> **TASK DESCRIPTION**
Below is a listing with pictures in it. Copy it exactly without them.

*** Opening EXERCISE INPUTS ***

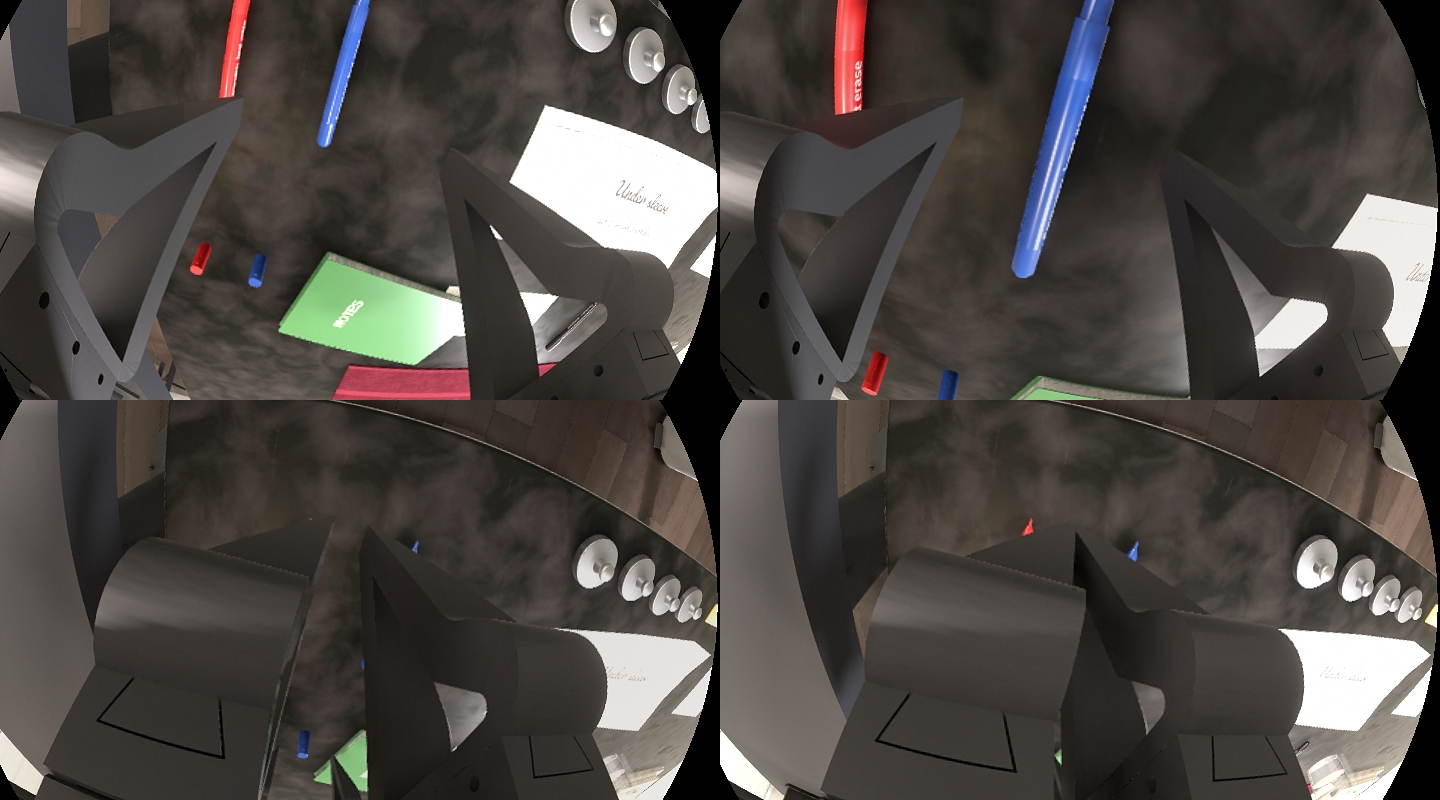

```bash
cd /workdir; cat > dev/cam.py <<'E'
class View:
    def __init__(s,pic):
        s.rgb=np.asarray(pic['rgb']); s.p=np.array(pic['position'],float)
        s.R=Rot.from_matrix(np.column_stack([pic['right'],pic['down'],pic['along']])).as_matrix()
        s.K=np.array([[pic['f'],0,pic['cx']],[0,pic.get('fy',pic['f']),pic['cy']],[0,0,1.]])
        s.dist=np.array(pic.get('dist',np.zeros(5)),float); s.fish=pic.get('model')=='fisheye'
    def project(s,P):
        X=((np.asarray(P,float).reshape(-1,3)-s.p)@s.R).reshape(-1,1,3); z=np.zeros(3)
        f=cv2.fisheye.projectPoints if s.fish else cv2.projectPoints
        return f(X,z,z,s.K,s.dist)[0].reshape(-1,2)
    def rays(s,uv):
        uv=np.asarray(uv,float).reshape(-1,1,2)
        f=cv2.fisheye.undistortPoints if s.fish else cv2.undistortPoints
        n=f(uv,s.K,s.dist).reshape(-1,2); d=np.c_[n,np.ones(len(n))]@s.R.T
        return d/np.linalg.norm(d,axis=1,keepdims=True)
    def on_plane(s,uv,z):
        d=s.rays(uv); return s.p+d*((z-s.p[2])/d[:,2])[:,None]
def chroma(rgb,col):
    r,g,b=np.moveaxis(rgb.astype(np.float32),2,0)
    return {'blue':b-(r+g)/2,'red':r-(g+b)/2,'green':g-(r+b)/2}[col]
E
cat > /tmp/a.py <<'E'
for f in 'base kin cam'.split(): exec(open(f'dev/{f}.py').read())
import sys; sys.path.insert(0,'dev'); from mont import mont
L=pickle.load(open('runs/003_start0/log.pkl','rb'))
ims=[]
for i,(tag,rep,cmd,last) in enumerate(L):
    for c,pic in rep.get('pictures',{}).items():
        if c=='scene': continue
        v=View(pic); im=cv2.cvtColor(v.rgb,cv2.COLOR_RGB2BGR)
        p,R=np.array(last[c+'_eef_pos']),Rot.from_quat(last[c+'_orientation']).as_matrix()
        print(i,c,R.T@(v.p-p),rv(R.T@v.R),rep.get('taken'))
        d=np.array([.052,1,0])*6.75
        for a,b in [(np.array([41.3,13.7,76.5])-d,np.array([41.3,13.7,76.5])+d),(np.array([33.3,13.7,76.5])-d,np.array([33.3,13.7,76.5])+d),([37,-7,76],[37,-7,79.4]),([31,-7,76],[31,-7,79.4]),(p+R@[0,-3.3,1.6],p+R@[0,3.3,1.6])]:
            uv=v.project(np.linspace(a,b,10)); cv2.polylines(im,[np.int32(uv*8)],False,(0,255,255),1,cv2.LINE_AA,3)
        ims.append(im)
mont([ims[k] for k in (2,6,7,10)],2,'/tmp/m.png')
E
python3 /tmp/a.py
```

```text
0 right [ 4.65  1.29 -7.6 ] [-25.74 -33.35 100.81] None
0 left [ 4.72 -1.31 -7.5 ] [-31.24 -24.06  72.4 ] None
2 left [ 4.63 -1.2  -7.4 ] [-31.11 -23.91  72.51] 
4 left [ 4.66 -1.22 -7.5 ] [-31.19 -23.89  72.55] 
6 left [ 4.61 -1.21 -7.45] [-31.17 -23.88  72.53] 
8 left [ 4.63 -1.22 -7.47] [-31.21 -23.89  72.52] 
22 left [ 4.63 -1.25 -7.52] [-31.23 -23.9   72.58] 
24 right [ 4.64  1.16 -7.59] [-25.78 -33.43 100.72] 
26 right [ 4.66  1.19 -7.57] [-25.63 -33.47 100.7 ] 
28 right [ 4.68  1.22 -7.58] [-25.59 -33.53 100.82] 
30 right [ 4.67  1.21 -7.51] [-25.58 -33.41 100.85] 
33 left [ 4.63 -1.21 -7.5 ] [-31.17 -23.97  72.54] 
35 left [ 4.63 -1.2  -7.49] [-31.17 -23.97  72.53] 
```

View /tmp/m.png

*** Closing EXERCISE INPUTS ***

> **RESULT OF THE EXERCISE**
```bash
cd /workdir; cat > dev/cam.py <<'E'
class View:
    def __init__(s,pic):
        s.rgb=np.asarray(pic['rgb']); s.p=np.array(pic['position'],float)
        s.R=Rot.from_matrix(np.column_stack([pic['right'],pic['down'],pic['along']])).as_matrix()
        s.K=np.array([[pic['f'],0,pic['cx']],[0,pic.get('fy',pic['f']),pic['cy']],[0,0,1.]])
        s.dist=np.array(pic.get('dist',np.zeros(5)),float); s.fish=pic.get('model')=='fisheye'
    def project(s,P):
        X=((np.asarray(P,float).reshape(-1,3)-s.p)@s.R).reshape(-1,1,3); z=np.zeros(3)
        f=cv2.fisheye.projectPoints if s.fish else cv2.projectPoints
        return f(X,z,z,s.K,s.dist)[0].reshape(-1,2)
    def rays(s,uv):
        uv=np.asarray(uv,float).reshape(-1,1,2)
        f=cv2.fisheye.undistortPoints if s.fish else cv2.undistortPoints
        n=f(uv,s.K,s.dist).reshape(-1,2); d=np.c_[n,np.ones(len(n))]@s.R.T
        return d/np.linalg.norm(d,axis=1,keepdims=True)
    def on_plane(s,uv,z):
        d=s.rays(uv); return s.p+d*((z-s.p[2])/d[:,2])[:,None]
def chroma(rgb,col):
    r,g,b=np.moveaxis(rgb.astype(np.float32),2,0)
    return {'blue':b-(r+g)/2,'red':r-(g+b)/2,'green':g-(r+b)/2}[col]
E
cat > /tmp/a.py <<'E'
for f in 'base kin cam'.split(): exec(open(f'dev/{f}.py').read())
import sys; sys.path.insert(0,'dev'); from mont import mont
L=pickle.load(open('runs/003_start0/log.pkl','rb'))
ims=[]
for i,(tag,rep,cmd,last) in enumerate(L):
    for c,pic in rep.get('pictures',{}).items():
        if c=='scene': continue
        v=View(pic); im=cv2.cvtColor(v.rgb,cv2.COLOR_RGB2BGR)
        p,R=np.array(last[c+'_eef_pos']),Rot.from_quat(last[c+'_orientation']).as_matrix()
        print(i,c,R.T@(v.p-p),rv(R.T@v.R),rep.get('taken'))
        d=np.array([.052,1,0])*6.75
        for a,b in [(np.array([41.3,13.7,76.5])-d,np.array([41.3,13.7,76.5])+d),(np.array([33.3,13.7,76.5])-d,np.array([33.3,13.7,76.5])+d),([37,-7,76],[37,-7,79.4]),([31,-7,76],[31,-7,79.4]),(p+R@[0,-3.3,1.6],p+R@[0,3.3,1.6])]:
            uv=v.project(np.linspace(a,b,10)); cv2.polylines(im,[np.int32(uv*8)],False,(0,255,255),1,cv2.LINE_AA,3)
        ims.append(im)
mont([ims[k] for k in (2,6,7,10)],2,'/tmp/m.png')
E
python3 /tmp/a.py
```

```text
0 right [ 4.65  1.29 -7.6 ] [-25.74 -33.35 100.81] None
0 left [ 4.72 -1.31 -7.5 ] [-31.24 -24.06  72.4 ] None
2 left [ 4.63 -1.2  -7.4 ] [-31.11 -23.91  72.51] 
4 left [ 4.66 -1.22 -7.5 ] [-31.19 -23.89  72.55] 
6 left [ 4.61 -1.21 -7.45] [-31.17 -23.88  72.53] 
8 left [ 4.63 -1.22 -7.47] [-31.21 -23.89  72.52] 
22 left [ 4.63 -1.25 -7.52] [-31.23 -23.9   72.58] 
24 right [ 4.64  1.16 -7.59] [-25.78 -33.43 100.72] 
26 right [ 4.66  1.19 -7.57] [-25.63 -33.47 100.7 ] 
28 right [ 4.68  1.22 -7.58] [-25.59 -33.53 100.82] 
30 right [ 4.67  1.21 -7.51] [-25.58 -33.41 100.85] 
33 left [ 4.63 -1.21 -7.5 ] [-31.17 -23.97  72.54] 
35 left [ 4.63 -1.2  -7.49] [-31.17 -23.97  72.53] 
```

View /tmp/m.png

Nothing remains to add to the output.